For optimal health, fresh food, water and air are the best choices. Now experts are considering whether the same advice about freshness should also apply to blood.

The U.S. Food and Drug Administration allows blood to be used for up to six weeks after it’s collected. However, a study published earlier this year in the New England Journal of Medicine raised questions about safety issues pertaining to the use of older blood and the standards surrounding blood storage.

The study, conducted at The Cleveland Clinic, found that heart surgery patients who received blood that was more than two weeks old were more likely to suffer potentially serious post-operative complications.

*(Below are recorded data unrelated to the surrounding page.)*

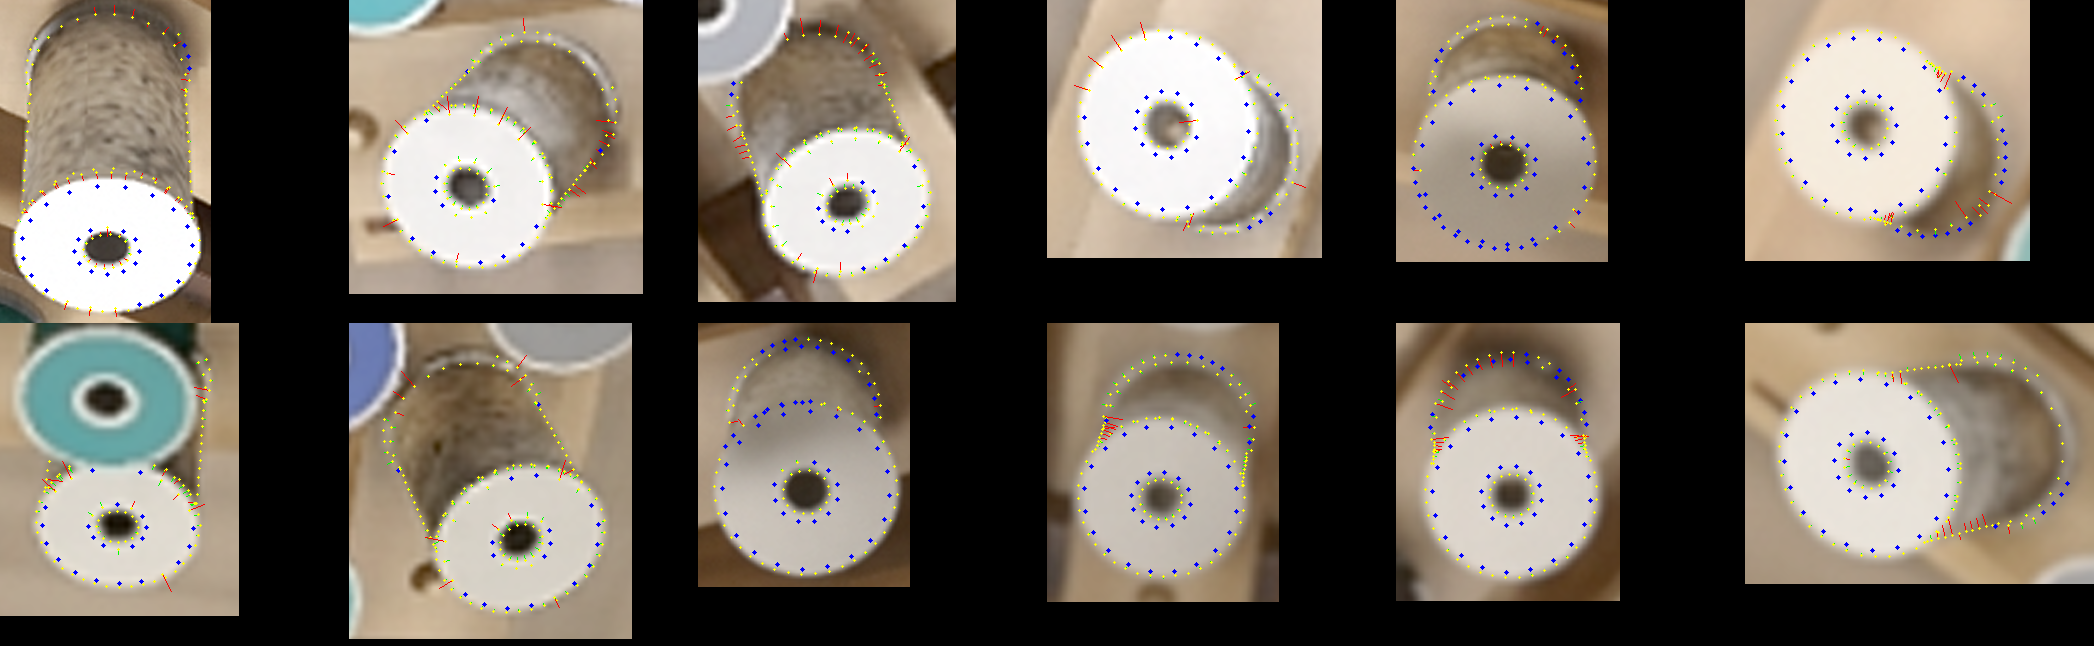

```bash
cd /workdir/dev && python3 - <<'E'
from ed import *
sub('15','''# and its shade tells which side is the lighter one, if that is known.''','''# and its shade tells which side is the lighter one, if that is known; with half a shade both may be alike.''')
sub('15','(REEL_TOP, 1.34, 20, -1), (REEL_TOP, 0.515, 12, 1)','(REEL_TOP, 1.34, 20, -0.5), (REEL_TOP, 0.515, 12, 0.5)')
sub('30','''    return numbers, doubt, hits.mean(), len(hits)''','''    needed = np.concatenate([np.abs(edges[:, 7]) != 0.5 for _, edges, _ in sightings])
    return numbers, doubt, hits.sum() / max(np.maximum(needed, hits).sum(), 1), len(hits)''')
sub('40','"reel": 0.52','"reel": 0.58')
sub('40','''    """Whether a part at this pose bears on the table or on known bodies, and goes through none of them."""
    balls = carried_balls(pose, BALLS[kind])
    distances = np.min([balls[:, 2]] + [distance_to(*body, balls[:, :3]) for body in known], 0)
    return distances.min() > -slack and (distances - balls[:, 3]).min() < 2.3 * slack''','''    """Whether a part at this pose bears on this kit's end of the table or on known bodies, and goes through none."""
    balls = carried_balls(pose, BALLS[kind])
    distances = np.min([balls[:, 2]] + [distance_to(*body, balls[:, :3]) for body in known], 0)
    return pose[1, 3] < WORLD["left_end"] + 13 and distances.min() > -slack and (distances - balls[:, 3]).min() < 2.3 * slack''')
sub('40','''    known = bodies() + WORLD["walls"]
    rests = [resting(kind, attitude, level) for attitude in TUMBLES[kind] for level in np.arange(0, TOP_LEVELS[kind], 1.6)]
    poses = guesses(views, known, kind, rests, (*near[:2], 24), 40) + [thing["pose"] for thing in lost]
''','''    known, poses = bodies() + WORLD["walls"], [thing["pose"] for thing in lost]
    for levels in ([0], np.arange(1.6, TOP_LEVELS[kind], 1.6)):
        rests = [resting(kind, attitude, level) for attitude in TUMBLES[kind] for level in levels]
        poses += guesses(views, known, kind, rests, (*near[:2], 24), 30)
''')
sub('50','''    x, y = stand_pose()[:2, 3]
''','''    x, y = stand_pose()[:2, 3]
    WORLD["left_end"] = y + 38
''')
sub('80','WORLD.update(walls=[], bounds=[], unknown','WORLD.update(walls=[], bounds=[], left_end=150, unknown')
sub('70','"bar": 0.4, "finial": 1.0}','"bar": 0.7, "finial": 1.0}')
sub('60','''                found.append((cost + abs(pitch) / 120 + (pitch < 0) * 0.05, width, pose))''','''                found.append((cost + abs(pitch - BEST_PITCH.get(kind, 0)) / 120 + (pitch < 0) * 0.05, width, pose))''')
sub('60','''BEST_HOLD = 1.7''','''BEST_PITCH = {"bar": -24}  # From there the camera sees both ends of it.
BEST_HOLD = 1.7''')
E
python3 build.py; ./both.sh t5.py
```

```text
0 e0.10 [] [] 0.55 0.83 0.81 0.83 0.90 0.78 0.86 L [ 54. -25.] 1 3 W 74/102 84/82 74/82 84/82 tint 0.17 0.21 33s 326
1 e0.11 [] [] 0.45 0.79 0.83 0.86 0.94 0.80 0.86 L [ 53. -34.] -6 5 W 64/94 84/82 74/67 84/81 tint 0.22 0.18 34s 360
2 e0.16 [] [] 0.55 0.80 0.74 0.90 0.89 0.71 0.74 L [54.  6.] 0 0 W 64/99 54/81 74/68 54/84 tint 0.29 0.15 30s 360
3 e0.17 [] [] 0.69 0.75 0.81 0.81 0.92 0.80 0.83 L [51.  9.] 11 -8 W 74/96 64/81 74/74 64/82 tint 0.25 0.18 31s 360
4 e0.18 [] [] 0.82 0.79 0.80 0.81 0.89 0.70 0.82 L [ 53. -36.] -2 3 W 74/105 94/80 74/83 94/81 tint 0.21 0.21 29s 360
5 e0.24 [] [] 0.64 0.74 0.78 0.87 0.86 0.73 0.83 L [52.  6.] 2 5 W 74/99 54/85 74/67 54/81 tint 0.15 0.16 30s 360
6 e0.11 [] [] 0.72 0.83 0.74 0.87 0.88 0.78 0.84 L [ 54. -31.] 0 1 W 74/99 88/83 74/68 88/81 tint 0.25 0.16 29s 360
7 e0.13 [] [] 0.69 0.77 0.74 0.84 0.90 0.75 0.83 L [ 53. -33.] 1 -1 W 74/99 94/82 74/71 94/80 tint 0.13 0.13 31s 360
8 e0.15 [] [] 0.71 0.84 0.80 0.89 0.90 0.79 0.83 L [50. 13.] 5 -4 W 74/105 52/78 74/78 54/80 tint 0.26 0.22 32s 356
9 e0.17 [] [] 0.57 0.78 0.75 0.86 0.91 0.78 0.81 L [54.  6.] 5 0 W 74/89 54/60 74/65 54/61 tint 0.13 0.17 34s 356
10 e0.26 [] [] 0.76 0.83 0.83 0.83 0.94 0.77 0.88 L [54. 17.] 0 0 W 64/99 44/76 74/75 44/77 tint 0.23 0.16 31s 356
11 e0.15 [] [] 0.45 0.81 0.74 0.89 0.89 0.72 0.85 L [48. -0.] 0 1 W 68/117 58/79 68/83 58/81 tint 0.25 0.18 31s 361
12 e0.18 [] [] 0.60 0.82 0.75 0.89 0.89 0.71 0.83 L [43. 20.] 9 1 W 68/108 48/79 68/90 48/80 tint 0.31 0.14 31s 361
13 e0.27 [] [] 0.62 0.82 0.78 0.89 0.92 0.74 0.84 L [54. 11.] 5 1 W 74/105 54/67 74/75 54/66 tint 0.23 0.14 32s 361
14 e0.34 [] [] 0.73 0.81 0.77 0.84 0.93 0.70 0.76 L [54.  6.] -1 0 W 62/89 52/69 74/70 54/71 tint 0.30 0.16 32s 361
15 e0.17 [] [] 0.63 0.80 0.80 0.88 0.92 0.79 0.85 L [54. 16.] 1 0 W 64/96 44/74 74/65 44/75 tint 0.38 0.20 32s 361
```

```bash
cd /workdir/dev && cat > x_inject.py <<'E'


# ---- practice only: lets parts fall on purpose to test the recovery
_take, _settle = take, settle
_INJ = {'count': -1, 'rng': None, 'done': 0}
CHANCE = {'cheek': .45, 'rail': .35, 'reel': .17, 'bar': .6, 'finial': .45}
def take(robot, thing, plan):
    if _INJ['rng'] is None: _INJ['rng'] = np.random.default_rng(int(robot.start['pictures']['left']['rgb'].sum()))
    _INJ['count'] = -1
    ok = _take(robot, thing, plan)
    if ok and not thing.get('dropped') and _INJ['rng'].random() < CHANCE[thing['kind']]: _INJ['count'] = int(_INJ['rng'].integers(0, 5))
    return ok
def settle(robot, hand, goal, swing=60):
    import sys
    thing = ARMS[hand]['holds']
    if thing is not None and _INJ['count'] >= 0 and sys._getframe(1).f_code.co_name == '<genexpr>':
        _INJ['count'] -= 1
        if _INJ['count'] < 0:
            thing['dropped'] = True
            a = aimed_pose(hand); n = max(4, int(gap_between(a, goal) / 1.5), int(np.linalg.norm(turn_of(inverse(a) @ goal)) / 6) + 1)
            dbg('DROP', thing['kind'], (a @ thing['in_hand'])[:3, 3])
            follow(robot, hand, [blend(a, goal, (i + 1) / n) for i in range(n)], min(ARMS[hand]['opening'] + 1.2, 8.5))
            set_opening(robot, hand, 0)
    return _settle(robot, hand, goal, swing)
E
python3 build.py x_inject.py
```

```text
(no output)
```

And just last month, researchers presented the results of another study conducted at Cooper University Hospital in Camden, N.J. They found that intensive-care unit patients transfused with blood that had been stored for 29 days had a greater chance of infection—including pneumonia, urinary tract or other life-threatening infections—than when given blood stored for 28 days or less.

What do these findings portend for the nation’s blood supply?

Blood’s six-week safety margin

“People should not be worried about receiving needed transfusions of blood stored up to 42 days,” says Darrell Triulzi, M.D., who runs the division of transfusion medicine at the University of Pittsburgh and is on the board of directors of AABB (formerly known as the American Association of Blood Banks).

The FDA’s six-week time frame—which is based on clinical studies that demonstrated at least a 75 percent recovery of red blood cells in the circulation after being infused into human volunteers—has been in effect for close to 30 years, says Jaroslav Vostal, M.D. Ph.D., head of the laboratory of cellular hematology at the FDA’s Center for Biologics Evaluation and Research. Vostal points out that the FDA approves all devices related to the collection and storage of blood.

“Blood products are very safe products,” says Basil Golding, M.D., acting associate director for medical affairs, also at the FDA’s Center for Biologics Evaluation and Research. “There are around eight million transfusions a year in the U.S., and the number of related fatalities (about 75 a year) is relatively small.”

So, if blood up to six weeks old is safe to use, how come recent research suggests otherwise?

Retrospective studies

Don’t jump to conclusions about older blood compared to newer, suggests Triulzi, who believes it’s important to understand the design of much of the recent research. Both the Cleveland Clinic and Cooper University Hospital studies were retrospective studies.

With retrospective studies, you’re looking at data that already exists, explains Triulzi. There’s no way to control for many variables—such as how much blood is transfused, the age of the patient, or the disease being treated—that may have affected the outcome. He points out that in the Cleveland Clinic study, more patients with severe heart dysfunction had received the older blood. “Those patients were already more likely to have a worse outcome,” he says.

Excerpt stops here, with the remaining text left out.